Realizar um estudo científico requer tempo e esforço: é preciso aprofundar conhecimentos, realizar trabalhos de laboratório, preparar um relatório preciso e submetê-lo a revistas científicas que poderão solicitar novas revisões e experimentos. No entanto, a julgar pelas pesquisas publicadas, muitos cientistas conseguem realizar um estudo em intervalos de poucos dias, incluindo feriados e fins de semana. O estatístico americano John Ioannidis, da Universidade de Stanford (EUA), há muito se dedica a entender quem e como tem sucesso nessa empreitada. Para isso, revisou dezenas de milhões de artigos científicos publicados nos últimos 20 anos e, no final de novembro, ele e os colegas Thomas Collins e Jeroen Bas publicaram os resultados da investigação no site BiorXiv. Ioannidis e seus colegas excluíram da análise o campo da física, porque grandes experimentos científicos nos quais colaboram milhares de pesquisadores fazem história por direito próprio em termos de publicações. Quanto às restantes especializações, os três investigadores identificaram mais de três mil cientistas que foram definidos como “altamente produtivos”, ou seja, capazes de assinar um estudo científico a cada seis dias, em média.
Este fenómeno é preocupante porque a realização de investigação em tão pouco tempo é fisicamente impossível num laboratório normal com no máximo algumas dezenas de investigadores. Somente aqueles que trapaceiam podem ter sucesso. Ou seja, aqueles que inventam dados, copiam pesquisas de outras pessoas ou aprovam estudos para os quais não contribuíram. Essas abreviaturas são frequentemente usadas para esclarecer um currículo e obter prestígio acadêmico, cátedras e financiamento porque o número de publicações é erroneamente considerado uma medida da habilidade de um pesquisador. Assim, a análise de cientistas superprodutivos leva a uma estimativa indireta da escala da fraude científica, um fenómeno claramente crescente: entre 2016 e 2022, revela Ioannidis, o número de supercientistas com mais de setenta publicações por ano triplicou.
É alarmante constatar que a Itália está entre os melhores lugares do mundo: o número de cientistas prolíficos aumentou sete vezes nos últimos seis anos. Apenas a Tailândia, a Arábia Saudita, a Espanha e a Índia tiveram um desempenho melhor (ou seja, pior) do que o nosso.

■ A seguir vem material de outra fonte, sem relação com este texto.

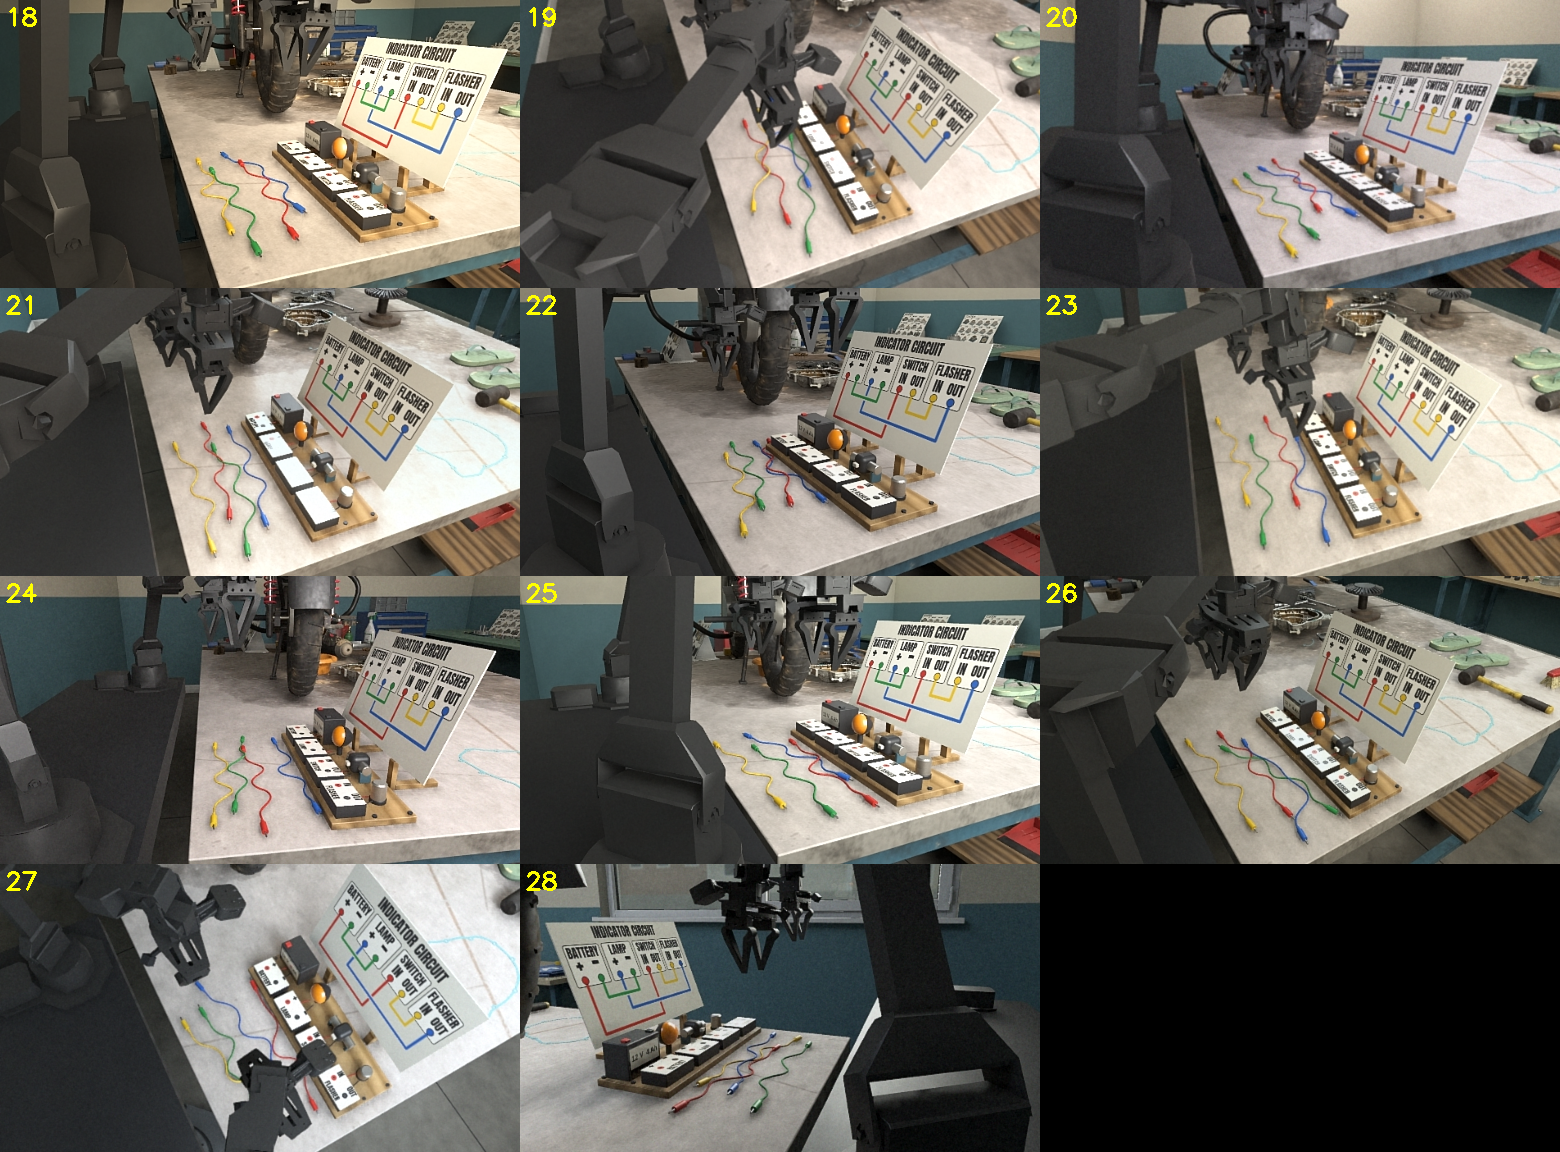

Não é um bom sinal, mas também não é uma surpresa absoluta, porque os pesquisadores de alta produtividade aqui são nomes famosos e conhecidos. Pense no ministro da Saúde e radiologista Orazio Schillaci: embora em 2023 tenha liderado um ministério tão importante num período delicado, nas horas vagas conseguiu publicar mais de trinta estudos científicos (cerca de um a cada dez dias) com produtividade nunca alcançada. Mesmo quando se dedicava à pesquisa em tempo integral. Outro médico-chefe, Salvatore Cozzocrea, se saiu ainda melhor. Em 2023, ano em que assumiu a presidência dos reitores das universidades italianas, chegou a assinar um estudo científico por semana. Para confirmar as suspeitas de Ioannidis, as investigações deste jornal destacaram que é legítimo que existam muitas dúvidas sobre a validade dos estudos assinados por Schillaci e Cozzrea.
No entanto, os casos italianos provam que se um CV inflacionado é útil para fazer carreira, a relação pode ser invertida, e a actividade científica excessiva é por vezes uma consequência, e não a causa, do alcance de posições de topo. Do ponto de vista científico, é um fenômeno mais prejudicial. Aqueles que recorrem a meios ilegais para subir na hierarquia do poder podem encontrar rivais dispostos a provar que estão errados. Mas se aqueles que já chegaram ao topo estão trapaceando, será difícil encontrar alguém disposto a vencê-los arriscando-se. Assim, a má ciência cria raízes profundas.